Time for the next in the series of Top 10 Awesome Experiences in Japan. Previously, we were stunned and amazed by the beauty of autumnal Aomori. Now, we travel even further north, to the uppermost edge of Hokkaido, during the most frigid weeks of winter, in order to witness an ocean more chunky than usual…
Hokkaido’s Sea Ice
Unlike lonely, distant-from-all-Aomori, Hokkaido has many attractions to tempt the tourists. In summer, there are endless fields of wildflowers. In winter, piles of powder snow for skiers and boarders to fall happily into. There is crab, fresh scallops and strawberries coated in white chocolate. The snow festival in Sapporo itself brings in over 2 million visitor every year.
But what about further north? Though the crowds are less, and the winds colder, in late February, visitors who take the time to come to Utoro, a small settlement on the Shiretoko Peninsula, can witness what is certain to become an increasingly rare phenomena.
Sea ice, floating in from Russia, along with hungry flocks of Steller’s Sea Eagles, is hypnotically beautiful on its own, and can be enjoyed in a variety of ways.
Along with the sea eagles, Clione limacin, or Sea Angels, swim under the ice. While technically, these delicate, pink sea creatures live in Hokkaido year round, there is just something more… exciting about searching for them in the icy sea. The bulky dry suits may not be flattering, even ridiculous looking, but more than canceled out by the awesome of surviving swimming in the frozen ocean.
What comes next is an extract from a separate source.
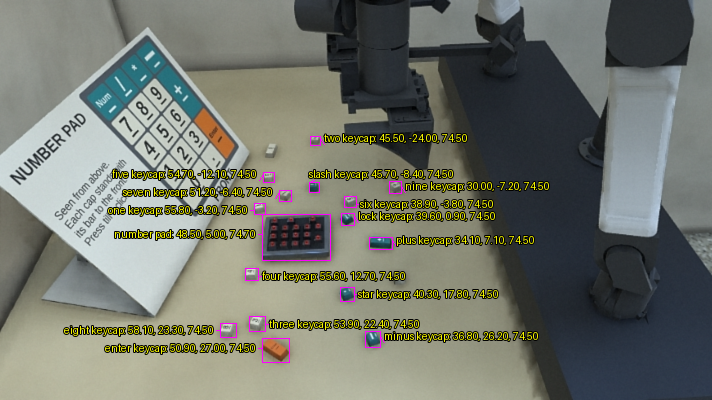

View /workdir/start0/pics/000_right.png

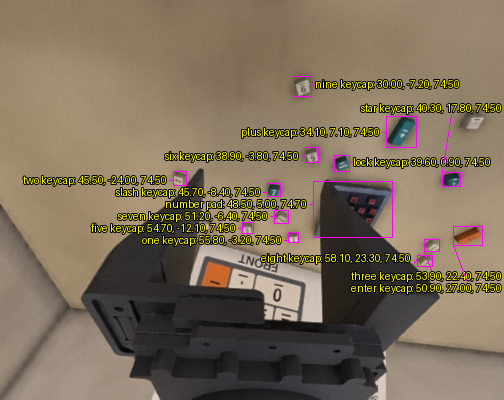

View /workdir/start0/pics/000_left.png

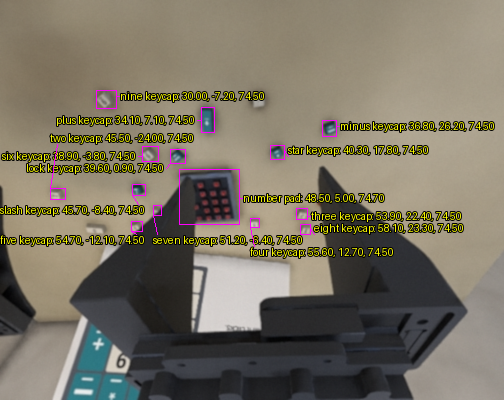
For those still unwilling to try the full immersion experience, there are ice-breaker boat tours, and short, wildlife hikes that take trips up to the sweet, lookout spots.
Those with good timing can enjoy the snow festival at Abeshiri, the town nearby to Utoro, held on the surface of a frozen lake, and fish through holes in the ice, or scoot down the ice-cube slide. These are all side-shows to the main event however: the quiet, undulating vista of Hokkaido’s frozen sea.